In a document published in April, the CEOs of MTN South Africa, Vodacom Group and Cell C – Mteto Nyati, Shameel Joosub and Jose Dos Santos – expressed their fears that government intended licensing the spectrum outside an auction process to a new wholesale network consortium, with open-access obligations such as accounting separation, cost-based pricing and active infrastructure sharing imposed on all operators.
But Ngcaba — who has in the past voiced his support for open-access principles to be used in licensing 4G spectrum — said it was wrong for Icasa simply to disregard government and push ahead with the auction.
He said it must work with government, not against it, to seek consensus for the sake of the industry’s development. “They cannot pronounce on regulations without policy.”
Policy making and regulation should be done a cooperative environment
Icasa and government must sit down and talk to each other in a constructive manner, Ngcaba said. If necessary, such meetings should be brokered by a senior, independent figure.
“Policy making and regulation should be done a cooperative environment. There is no way the courts can draw a line.
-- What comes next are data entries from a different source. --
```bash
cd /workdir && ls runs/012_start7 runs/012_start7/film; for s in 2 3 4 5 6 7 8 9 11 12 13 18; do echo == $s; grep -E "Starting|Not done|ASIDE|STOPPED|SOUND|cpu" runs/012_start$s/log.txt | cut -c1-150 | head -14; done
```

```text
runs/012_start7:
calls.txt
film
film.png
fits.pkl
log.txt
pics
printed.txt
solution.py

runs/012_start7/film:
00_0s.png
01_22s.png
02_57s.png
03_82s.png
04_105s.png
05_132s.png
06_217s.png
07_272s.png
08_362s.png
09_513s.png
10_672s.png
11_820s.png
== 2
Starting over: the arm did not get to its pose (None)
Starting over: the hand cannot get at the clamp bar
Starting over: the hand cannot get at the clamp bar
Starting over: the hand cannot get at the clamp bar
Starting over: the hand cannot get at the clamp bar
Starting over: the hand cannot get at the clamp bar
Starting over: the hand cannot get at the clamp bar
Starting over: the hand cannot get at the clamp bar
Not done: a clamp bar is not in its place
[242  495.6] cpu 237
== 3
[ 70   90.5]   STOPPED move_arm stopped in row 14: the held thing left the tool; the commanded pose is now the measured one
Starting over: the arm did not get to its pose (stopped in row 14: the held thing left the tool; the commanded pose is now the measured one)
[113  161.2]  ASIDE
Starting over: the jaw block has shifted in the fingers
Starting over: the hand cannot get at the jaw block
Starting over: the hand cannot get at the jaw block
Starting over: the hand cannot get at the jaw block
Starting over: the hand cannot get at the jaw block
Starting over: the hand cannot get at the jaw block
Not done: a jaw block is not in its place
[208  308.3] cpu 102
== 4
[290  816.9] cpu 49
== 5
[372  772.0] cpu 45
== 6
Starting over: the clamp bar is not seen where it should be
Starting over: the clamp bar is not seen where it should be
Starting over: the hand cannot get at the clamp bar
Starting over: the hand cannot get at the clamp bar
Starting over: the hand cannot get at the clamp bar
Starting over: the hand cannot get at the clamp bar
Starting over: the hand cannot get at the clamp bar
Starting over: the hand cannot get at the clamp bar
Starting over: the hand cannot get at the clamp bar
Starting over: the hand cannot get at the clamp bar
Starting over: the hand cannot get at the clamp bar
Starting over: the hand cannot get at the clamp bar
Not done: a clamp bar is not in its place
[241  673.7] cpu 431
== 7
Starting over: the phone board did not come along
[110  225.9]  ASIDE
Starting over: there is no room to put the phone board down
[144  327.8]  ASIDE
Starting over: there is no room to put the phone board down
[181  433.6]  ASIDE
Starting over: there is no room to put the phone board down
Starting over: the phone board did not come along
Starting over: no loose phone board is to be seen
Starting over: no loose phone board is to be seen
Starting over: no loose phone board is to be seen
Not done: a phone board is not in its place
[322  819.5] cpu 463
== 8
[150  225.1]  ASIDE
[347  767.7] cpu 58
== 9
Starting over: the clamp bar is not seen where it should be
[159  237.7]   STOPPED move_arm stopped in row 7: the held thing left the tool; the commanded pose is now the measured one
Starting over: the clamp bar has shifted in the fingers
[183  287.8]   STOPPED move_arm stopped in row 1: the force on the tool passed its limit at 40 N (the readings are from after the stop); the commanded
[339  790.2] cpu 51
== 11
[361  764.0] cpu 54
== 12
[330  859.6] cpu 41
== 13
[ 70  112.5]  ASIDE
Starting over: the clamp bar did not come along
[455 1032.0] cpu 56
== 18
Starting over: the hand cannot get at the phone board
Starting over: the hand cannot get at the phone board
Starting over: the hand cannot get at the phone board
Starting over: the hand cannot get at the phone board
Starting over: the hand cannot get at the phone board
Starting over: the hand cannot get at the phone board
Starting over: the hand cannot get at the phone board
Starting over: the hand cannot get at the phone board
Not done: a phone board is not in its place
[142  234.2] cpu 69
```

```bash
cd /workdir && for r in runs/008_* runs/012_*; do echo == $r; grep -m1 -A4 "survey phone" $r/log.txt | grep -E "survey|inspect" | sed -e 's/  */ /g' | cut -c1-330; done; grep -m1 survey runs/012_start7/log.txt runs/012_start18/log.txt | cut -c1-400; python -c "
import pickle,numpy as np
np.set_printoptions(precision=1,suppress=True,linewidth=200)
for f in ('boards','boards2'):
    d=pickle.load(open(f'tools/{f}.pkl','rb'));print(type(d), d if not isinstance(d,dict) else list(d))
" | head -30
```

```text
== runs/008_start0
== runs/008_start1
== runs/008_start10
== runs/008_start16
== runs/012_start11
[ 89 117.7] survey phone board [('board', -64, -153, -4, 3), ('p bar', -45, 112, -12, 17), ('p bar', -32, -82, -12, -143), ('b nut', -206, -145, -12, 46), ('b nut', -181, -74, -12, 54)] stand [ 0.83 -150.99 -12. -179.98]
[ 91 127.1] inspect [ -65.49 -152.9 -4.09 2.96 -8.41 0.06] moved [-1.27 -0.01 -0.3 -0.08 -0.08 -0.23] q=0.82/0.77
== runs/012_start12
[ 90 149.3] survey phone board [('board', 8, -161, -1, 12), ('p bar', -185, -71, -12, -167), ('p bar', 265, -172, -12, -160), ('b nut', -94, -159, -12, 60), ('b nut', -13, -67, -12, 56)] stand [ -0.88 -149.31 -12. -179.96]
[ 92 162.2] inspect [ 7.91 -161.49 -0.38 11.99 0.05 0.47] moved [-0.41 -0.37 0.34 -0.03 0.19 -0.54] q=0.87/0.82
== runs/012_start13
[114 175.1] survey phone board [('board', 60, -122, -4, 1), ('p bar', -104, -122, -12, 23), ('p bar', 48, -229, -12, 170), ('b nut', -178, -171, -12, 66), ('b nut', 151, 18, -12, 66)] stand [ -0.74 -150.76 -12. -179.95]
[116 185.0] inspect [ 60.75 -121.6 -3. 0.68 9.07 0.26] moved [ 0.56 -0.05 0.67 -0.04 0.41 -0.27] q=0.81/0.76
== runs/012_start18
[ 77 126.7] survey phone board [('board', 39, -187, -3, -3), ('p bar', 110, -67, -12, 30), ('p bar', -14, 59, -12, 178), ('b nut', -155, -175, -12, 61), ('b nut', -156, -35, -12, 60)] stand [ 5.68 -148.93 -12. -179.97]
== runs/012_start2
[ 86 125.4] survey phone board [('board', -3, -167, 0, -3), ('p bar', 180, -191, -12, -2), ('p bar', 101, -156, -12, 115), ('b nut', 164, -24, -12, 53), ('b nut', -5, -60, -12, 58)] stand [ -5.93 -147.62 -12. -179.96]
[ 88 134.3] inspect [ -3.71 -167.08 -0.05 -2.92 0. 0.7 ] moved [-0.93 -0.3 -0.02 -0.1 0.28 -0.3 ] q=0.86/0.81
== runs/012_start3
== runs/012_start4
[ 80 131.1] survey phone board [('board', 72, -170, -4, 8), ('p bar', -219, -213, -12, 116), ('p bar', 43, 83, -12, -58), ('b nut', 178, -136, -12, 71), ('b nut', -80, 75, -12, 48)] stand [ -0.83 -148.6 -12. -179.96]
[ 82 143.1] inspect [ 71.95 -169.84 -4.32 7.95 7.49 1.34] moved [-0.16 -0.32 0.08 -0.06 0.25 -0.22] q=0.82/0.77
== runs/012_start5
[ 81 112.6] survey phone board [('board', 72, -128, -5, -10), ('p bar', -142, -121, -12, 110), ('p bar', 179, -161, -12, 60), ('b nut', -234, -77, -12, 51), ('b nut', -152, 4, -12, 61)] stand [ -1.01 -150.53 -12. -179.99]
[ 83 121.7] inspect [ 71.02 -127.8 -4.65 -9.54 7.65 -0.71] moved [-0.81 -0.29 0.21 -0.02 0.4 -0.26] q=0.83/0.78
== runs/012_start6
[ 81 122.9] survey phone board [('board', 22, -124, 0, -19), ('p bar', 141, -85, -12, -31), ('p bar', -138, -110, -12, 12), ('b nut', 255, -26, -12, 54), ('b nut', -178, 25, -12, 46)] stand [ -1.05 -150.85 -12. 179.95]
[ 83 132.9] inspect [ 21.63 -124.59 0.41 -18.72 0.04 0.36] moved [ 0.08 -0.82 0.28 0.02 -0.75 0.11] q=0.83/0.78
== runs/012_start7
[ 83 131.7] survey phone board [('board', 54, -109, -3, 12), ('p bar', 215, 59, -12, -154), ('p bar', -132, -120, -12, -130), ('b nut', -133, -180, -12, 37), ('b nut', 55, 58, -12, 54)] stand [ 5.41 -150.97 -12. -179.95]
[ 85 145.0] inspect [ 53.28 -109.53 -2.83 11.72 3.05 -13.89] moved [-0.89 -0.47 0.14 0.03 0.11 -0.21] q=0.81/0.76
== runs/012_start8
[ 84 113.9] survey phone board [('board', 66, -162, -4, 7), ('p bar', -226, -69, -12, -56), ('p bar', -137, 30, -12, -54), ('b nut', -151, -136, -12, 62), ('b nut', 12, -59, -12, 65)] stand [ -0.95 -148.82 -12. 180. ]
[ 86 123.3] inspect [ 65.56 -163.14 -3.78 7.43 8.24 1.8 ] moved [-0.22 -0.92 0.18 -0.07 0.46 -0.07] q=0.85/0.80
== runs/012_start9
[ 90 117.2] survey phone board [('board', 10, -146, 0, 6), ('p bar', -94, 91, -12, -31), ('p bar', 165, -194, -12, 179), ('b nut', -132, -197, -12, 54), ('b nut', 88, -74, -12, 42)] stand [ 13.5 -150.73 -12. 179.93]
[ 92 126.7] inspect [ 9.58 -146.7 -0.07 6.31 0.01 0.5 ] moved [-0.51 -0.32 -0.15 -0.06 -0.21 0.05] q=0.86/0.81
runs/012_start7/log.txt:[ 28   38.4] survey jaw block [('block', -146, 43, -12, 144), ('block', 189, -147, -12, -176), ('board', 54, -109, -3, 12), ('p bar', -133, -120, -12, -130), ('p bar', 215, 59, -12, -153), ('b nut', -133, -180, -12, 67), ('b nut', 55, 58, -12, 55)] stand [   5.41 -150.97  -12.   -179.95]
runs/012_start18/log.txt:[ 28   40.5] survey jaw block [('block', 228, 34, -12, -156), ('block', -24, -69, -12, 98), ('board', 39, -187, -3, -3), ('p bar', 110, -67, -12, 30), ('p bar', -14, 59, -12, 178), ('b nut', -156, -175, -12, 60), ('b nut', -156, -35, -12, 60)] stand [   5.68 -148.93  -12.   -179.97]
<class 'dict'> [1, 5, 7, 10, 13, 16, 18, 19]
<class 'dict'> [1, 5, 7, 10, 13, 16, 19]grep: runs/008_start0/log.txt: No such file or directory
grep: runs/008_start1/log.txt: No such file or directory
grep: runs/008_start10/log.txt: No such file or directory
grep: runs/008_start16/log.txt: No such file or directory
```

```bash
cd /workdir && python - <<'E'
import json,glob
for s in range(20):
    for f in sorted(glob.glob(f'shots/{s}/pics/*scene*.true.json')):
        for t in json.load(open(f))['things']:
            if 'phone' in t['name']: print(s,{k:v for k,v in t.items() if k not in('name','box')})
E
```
That would be setting a precedent that we don’t need as a market and as a country.”
Ngcaba warned that if Icasa pushed ahead regardless, it would create a “predatory spectrum environment” and could ultimately lead to “spectrum wars”. This would disadvantage end users, who would pay more for telecoms services.
He also slammed the 2014 decision by President Jacob Zuma to split the department of communications in two, creating a new communications department and a separate department of telecoms & postal services. “It was a huge mistake and is going to cost the industry a lot” in the era of convergence of technologies, he said.
One of the problems the split created was one of accountability. The conflict between Icasa and Cwele over spectrum was a consequence of that, he said. “The sooner the splitting of the department is reversed, the better.”